2025 Poster Presentations
P425: LEVERAGING MACHINE LEARNING FOR INTUITIVE 3D VISUALIZATION IN SKULLBASE NEUROSURGERY TRAINING
Kiefer J Forseth, MD, PhD1; Michael G Brandel, MD1; Plonsker H Jillian, MD2; Jeffrey A Steinberg, MD1; Michael Levy1; Alexander A Khalessi, MD, MBA1; 1University of California San Diego; 2Lurie Children's Hospital of Chicago
Skullbase neurosurgery requires a trainee to develop an intimate familiarity with 3-dimensional anatomy of the target region as well as the approach corridor. This begins with careful study of 2-dimensional representations including stylized drawings, exemplar dissections, and intraoperative videos. The transition from 2 to 3-dimensional understanding of this anatomy is challenging, often accomplished through painstaking cadaveric practice.
Our objective was to translate the 2-dimensional teaching manuals of skullbase neurosurgery to an intuitive 3-dimesional format that directly mimics the surgeon’s vantage and mobility.
We adapted recent advances in machine learning to accomplish this aim. Visual information from a cadaveric dissection scene was collected with a variety of cameras – iPhone, GoPro, endoscope, or microscope. Approximately 200 pictures were sufficient to generate 4K-quality models. The images were spatially registered with structure-from-motion, estimating camera pose & intrinsic parameters. These features served as inputs for 3D gaussian splatting (3DGS) which enables novel-view synthesis by optimizing volumetric representation using gaussian primitives defined by position, opacity, and anisotropic covariance. All models were trained and rendered with a NVIDIA RTX 4070.
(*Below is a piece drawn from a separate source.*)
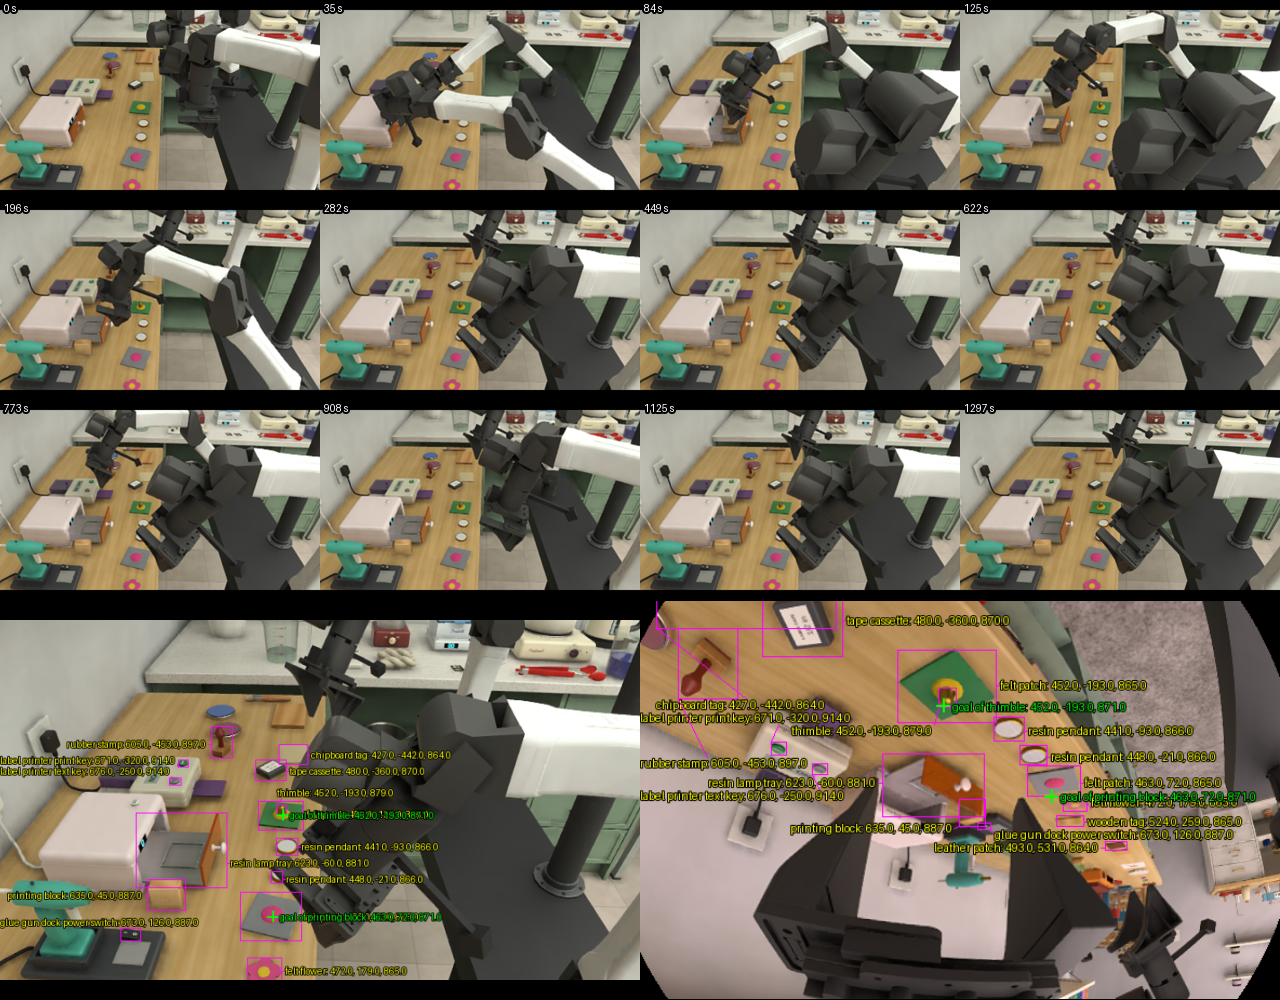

With cadaveric specimens, we completed 10 classic neurosurgical approaches and captured models at 3 points in each dissection: pre-incision, dural exposure, and final intracranial view. The real-time rasterization of 3DGS enabled direct rendering of these models in Virtual Reality with a Meta Quest 3 headset. The trainee could thus move freely around the dissection table and directly manipulate the field with hand controllers. The casual capture and low computational costs allowed trainees to archive their own dissections for later review. This also facilitated faculty review of trainee’s dissections in detail without being physically present in the lab.
We endeavor to accelerate and enrich the training of neurosurgical residents in complex neuroanatomy by leveraging recent advances in computer vision, creating an interactive 3D manual of skullbase dissection.